The wings are gabled structures with kneelers and bracketed skewputts. They feature pairs of blinded circular openings with Gibbsian surrounds at ground level. The left wing retains intricate Gothick glazing painted in one opening, while the right wing's openings are timber-boarded. Above these are pointed-arch stop-chamfered openings, also boarded, with timber horizontal hoisting posts.
The kennels, added in 1798, form a symmetrical 3-bay block in red sandstone. The centre bay is advanced and pedimented. Each bay has a flush panelled door with blinded holes near ground and rectangular fanlights above. An ovoid plaque in the pediment displays the Spottiswoode crest (an eagle) and the date 1798. A paved area in front is edged with whinstone and a coped boundary wall with arrow-headed cast-iron railings.
The courtyard's west elevation is a 7-bay symmetrical block. A circular niche with Gibbsian surround occupies the centre, with windows flanking it. Pedimented doorpieces with boarded doors and 4-pane rectangular fanlights above mark the penultimate bays. Windows fill the outer bays.
The rear (north) elevation shows a 2-storey addition to the groom's house centre with a stair-window at first floor. A single-storey addition with a door extends to the right. The east coach house has a later boarded window at its outer left. The west coach house features a boarded door at approximately its centre, with a window to the right and a single-storey monopitch addition to a penultimate bay.
Throughout, windows are 12-pane timber sash and case. The groom's house roof is slate with coped skews and ornamental scrolled skewputts, terracotta ridge tiles, and brick gable-head stacks. Coach house and stable block roofs are slate with single-pane and 2-pane skylights at regular intervals, with exposed raft beams, some ogeed to the rear. A vent near the ridge serves the rear roof of the east block. The kennels roof is now collapsed.

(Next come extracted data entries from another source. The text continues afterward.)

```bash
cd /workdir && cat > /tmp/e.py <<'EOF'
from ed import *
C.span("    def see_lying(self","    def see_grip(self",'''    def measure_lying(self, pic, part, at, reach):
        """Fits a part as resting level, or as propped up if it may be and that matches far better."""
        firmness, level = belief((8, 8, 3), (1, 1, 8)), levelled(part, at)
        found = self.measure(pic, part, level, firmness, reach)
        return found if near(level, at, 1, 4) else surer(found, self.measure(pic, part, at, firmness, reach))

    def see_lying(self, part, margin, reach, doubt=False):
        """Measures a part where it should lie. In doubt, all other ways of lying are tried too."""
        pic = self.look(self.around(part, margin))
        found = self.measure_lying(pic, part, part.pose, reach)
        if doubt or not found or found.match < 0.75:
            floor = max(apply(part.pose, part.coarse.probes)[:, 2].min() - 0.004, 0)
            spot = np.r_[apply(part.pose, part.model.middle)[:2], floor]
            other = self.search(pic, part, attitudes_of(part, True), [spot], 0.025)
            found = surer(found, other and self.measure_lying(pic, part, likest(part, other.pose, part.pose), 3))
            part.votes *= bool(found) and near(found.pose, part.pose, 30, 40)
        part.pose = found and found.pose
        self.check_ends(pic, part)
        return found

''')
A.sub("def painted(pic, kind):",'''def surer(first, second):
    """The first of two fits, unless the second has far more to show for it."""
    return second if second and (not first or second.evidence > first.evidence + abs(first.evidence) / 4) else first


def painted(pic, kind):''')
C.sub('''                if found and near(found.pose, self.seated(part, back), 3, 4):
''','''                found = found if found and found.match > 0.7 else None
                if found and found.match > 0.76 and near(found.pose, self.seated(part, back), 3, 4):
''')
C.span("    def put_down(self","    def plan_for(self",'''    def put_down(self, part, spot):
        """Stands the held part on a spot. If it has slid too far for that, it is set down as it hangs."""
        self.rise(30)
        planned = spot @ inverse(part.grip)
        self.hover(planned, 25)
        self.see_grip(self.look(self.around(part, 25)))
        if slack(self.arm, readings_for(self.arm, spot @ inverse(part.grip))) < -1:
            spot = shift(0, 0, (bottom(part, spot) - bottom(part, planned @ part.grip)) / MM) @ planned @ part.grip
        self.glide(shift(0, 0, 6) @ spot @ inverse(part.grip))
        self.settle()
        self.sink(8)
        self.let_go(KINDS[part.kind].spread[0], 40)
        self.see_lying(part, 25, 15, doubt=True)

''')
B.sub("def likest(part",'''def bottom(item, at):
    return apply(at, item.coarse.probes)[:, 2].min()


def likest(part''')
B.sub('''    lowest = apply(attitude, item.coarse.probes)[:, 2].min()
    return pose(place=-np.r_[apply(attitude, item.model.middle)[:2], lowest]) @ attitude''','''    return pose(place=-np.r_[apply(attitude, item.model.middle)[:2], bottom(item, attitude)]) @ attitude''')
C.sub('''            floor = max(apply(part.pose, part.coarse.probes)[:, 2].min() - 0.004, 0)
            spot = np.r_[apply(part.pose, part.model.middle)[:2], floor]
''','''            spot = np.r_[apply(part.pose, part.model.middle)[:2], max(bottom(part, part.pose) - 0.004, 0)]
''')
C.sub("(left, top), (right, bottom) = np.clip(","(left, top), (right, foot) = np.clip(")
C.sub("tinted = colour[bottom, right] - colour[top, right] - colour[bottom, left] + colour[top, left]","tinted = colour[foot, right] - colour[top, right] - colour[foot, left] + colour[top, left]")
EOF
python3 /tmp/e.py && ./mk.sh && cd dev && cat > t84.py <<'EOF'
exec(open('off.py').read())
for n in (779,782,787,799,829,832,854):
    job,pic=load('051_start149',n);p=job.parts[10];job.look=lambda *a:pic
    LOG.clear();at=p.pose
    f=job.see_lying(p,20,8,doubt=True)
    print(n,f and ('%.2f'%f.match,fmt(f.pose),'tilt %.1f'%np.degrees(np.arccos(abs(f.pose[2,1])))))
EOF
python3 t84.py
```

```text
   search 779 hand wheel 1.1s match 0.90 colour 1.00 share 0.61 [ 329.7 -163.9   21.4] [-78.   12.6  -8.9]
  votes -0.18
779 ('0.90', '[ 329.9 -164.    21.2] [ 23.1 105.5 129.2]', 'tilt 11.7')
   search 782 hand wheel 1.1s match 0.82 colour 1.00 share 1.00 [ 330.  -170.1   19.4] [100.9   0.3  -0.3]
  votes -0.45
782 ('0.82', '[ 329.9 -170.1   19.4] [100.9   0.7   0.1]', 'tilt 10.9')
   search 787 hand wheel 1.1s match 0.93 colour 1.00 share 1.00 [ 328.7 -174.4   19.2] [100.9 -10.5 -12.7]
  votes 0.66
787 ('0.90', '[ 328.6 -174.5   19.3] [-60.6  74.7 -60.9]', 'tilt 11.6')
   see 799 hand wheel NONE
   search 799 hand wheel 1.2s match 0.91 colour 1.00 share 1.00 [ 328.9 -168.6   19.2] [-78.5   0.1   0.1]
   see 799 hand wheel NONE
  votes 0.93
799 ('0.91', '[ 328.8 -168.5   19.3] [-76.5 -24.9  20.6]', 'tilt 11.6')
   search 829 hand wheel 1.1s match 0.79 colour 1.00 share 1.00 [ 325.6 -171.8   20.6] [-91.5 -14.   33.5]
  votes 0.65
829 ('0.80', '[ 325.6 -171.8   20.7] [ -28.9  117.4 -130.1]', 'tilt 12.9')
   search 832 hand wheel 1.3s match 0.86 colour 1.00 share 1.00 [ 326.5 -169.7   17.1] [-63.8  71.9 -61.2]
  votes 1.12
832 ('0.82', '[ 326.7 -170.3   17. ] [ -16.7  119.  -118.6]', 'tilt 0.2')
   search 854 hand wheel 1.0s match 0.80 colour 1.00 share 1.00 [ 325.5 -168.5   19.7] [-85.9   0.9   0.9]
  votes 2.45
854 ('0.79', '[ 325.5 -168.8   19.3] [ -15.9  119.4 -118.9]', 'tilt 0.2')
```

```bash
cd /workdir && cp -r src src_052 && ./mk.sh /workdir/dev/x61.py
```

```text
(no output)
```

The principal ground-floor room of the groom's house retains shutters.
Outbuildings parallel to the house, to the rear and west, are single storey in whinstone with ashlar dressings. The eastern section features archway openings and two doorways to the outer right, a boarded door to the west, and pigsties (now ruinous) to the outer left. At right angles to the east at the rear of the house is a second outbuilding range with a boarded door to the left and an archway opening to the right. Both are slate-roofed with exposed rafters.
Within the grounds of the former house are several ancillary structures. A bear's den is a small-scale stone structure of uprights and lintel. A stone-lined shallow well to the east-south-east of the stables is accessed by steps and is now largely ruinous. A circular-plan doocot, also ruinous, stands in the grounds. An ice house of rectangular plan, constructed of rubble with a pantiled roof (now partially falling in), is located to the east of the walled garden.
The walled garden itself lies to the south-east of the groom's house. It is bounded by rubble walls with rounded coping and contains a canted glasshouse and a sandstone circular-section sun-dial stand (now without its dial). A rustic shelter of unstripped pine, possibly dating from the 20th century, subdivides the garden and is surrounded by a grove of holly. A raised area to the north contains a glazed glasshouse and sun-dial, while a timber rustic shelter stands to the east.
The boundary features a cast-iron pointed-arched gateway, originally leading to the grounds surrounding the demolished house. A mounting block to the south-east of the courtyard, with ceramic tiles to the west added in the 1940s, completes the formal arrangement.